In my particular case I know that all of my Futures return the same kind of data, specifically an Iterator, though it doesn't matter what your Future returns for this to work.
The code goes something like this (example code so all the hardcoded values are dummy values)...
Java
/* used to keep track of running Future instances */
LinkedList<Future> myFutures = new LinkedList<>();
/* start 10 tasks on an executor service and add them to the list of running Futures */
for (int i = 0; i < 10; i++) {
Future myFuture = executorService.submit(new MyFuture(i));
myFutures.add(myFuture);
}
/* get an iterator for the Futures list */
Iterator<Future> futureIter = myFutures.iterator();
/* wait on all Futures to complete processing - 'sync-loop' */
while (futureIter.hasNext()) {
futureIter.next().get();
futureIter.remove();
}
/* all Futures have completed running at this point */
The code sets up a LinkedList to keep track of all of the Future instances that are running. Then 10 Future instances (MyFuture, implementation not shown) are submitted to an executor service to run (not showing creation of this service). After all of that there is a simple loop that uses the Iterator from the LinkedList to loop through all running Future instances, calls get() and then removes that Future instance from the list.

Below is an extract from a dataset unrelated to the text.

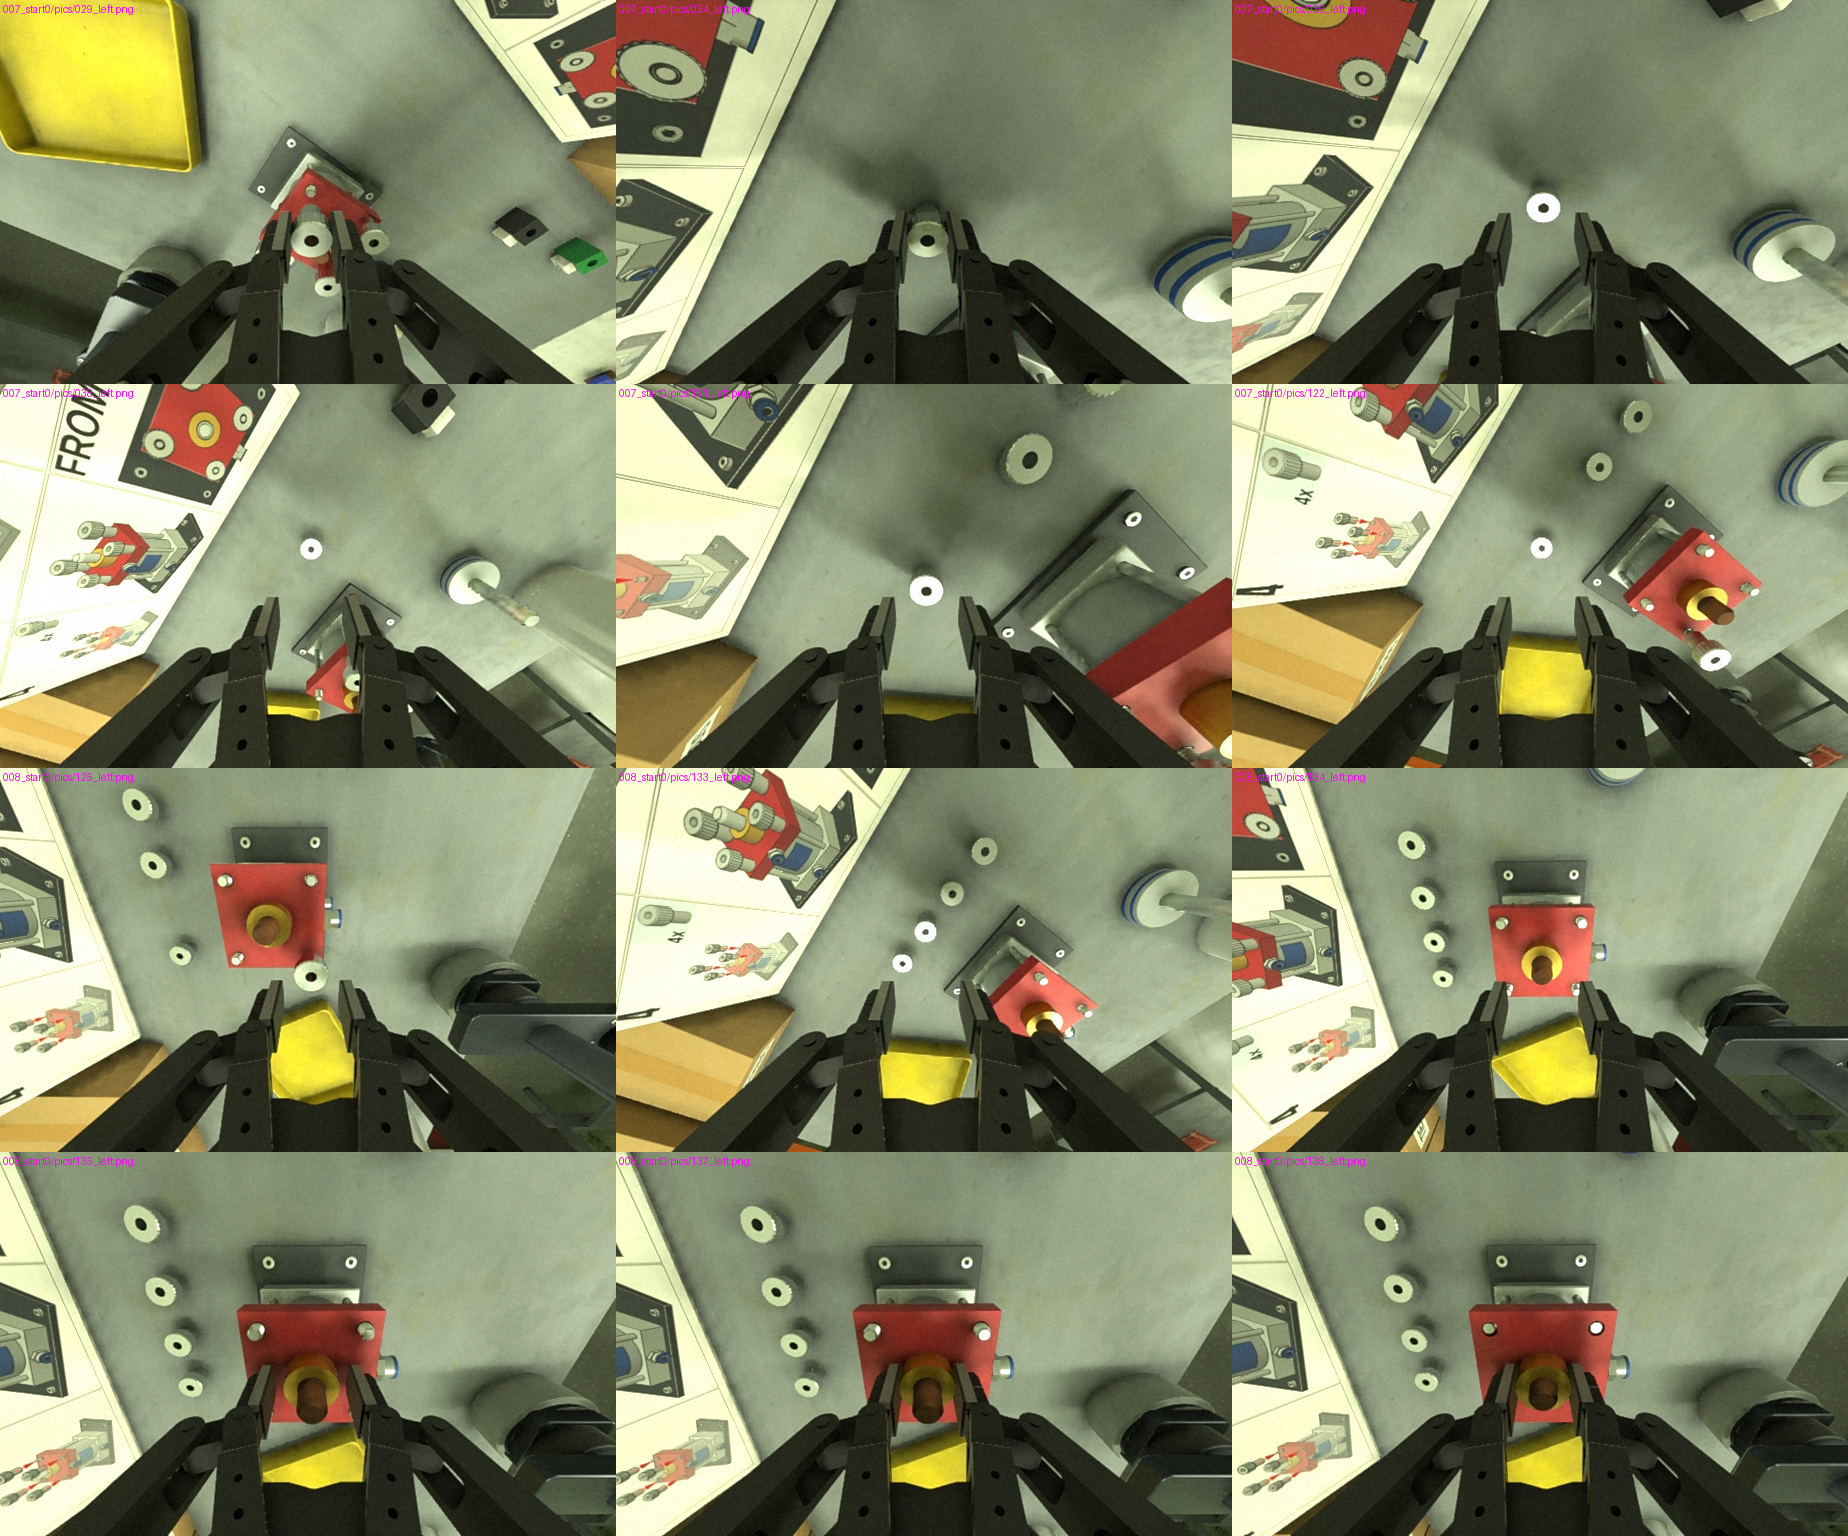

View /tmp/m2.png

The trick is in the get() call because it blocks the current thread until the Future has completed its task. If that Future has already completed running then get() simply returns the last result. At this point calling remove() on the Iterator takes the Future at the start of the list out of the list which makes it possible to move onto the next Future. Eventually the list will be reduced to zero and the loop will terminate.
After the loop completes, it is guaranteed that all of the Future instances have completed their execution.
In my actual code I do some additional result capture in the while loop. I didn't show that above since that's very implementation specific.